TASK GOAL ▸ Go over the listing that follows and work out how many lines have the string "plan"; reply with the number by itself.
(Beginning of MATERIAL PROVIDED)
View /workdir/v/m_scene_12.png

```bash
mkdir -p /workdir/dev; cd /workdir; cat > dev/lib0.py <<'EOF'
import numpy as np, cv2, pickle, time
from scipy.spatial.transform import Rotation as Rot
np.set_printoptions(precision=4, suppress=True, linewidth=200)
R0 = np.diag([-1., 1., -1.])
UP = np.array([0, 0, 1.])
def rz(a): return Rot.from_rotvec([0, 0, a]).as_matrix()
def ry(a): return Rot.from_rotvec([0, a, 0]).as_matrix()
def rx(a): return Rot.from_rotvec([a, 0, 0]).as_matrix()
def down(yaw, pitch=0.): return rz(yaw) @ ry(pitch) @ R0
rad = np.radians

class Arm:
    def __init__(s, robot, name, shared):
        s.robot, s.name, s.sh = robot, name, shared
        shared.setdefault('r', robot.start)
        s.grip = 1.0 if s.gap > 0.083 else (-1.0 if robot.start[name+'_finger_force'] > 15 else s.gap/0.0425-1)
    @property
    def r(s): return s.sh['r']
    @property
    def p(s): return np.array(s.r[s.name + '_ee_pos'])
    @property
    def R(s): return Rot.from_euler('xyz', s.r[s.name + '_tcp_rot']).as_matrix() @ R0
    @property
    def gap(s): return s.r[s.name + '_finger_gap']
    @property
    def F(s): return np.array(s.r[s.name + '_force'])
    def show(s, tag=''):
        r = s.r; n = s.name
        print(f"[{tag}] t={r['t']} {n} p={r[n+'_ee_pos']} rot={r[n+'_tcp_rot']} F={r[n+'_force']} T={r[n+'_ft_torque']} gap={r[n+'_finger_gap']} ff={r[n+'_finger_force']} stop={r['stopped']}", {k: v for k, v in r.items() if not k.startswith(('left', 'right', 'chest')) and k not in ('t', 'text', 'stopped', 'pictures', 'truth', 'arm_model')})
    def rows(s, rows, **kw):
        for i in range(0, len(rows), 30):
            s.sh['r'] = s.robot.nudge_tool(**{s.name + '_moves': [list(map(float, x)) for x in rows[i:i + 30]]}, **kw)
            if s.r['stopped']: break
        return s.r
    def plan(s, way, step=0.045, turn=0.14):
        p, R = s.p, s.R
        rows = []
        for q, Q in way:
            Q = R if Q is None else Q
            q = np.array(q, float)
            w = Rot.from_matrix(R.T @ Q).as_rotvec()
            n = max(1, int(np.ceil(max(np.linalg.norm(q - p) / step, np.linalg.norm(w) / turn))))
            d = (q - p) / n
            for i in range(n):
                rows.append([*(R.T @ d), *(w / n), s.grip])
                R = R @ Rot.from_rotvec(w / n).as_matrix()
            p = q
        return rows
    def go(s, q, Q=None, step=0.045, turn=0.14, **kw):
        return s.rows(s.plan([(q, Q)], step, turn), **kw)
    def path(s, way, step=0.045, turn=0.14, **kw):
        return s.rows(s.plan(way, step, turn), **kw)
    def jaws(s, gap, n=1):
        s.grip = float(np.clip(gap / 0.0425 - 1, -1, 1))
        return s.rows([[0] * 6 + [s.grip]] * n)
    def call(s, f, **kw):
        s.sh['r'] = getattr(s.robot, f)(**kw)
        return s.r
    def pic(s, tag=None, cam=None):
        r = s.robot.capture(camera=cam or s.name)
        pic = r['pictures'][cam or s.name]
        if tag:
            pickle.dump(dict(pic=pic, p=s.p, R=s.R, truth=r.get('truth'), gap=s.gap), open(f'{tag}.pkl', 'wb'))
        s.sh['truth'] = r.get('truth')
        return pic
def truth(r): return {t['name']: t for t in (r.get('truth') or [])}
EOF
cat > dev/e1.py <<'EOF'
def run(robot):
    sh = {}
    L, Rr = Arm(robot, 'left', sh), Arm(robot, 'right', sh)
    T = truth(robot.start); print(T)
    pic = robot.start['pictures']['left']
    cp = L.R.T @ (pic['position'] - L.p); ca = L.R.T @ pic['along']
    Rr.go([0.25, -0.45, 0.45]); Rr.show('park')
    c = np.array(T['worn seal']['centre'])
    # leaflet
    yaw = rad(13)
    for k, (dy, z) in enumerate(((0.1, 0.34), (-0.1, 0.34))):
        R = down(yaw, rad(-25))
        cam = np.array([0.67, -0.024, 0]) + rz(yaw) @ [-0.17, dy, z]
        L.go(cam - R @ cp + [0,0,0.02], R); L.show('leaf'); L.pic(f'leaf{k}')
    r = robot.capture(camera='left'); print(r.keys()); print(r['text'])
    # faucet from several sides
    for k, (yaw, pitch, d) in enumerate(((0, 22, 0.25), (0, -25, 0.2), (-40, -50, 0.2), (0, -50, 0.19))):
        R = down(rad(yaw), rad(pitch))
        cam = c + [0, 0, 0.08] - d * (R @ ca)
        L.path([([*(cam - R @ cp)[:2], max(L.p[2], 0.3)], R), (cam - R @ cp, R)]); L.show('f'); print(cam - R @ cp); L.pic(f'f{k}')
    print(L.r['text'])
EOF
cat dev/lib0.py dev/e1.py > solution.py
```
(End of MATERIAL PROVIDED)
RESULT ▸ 3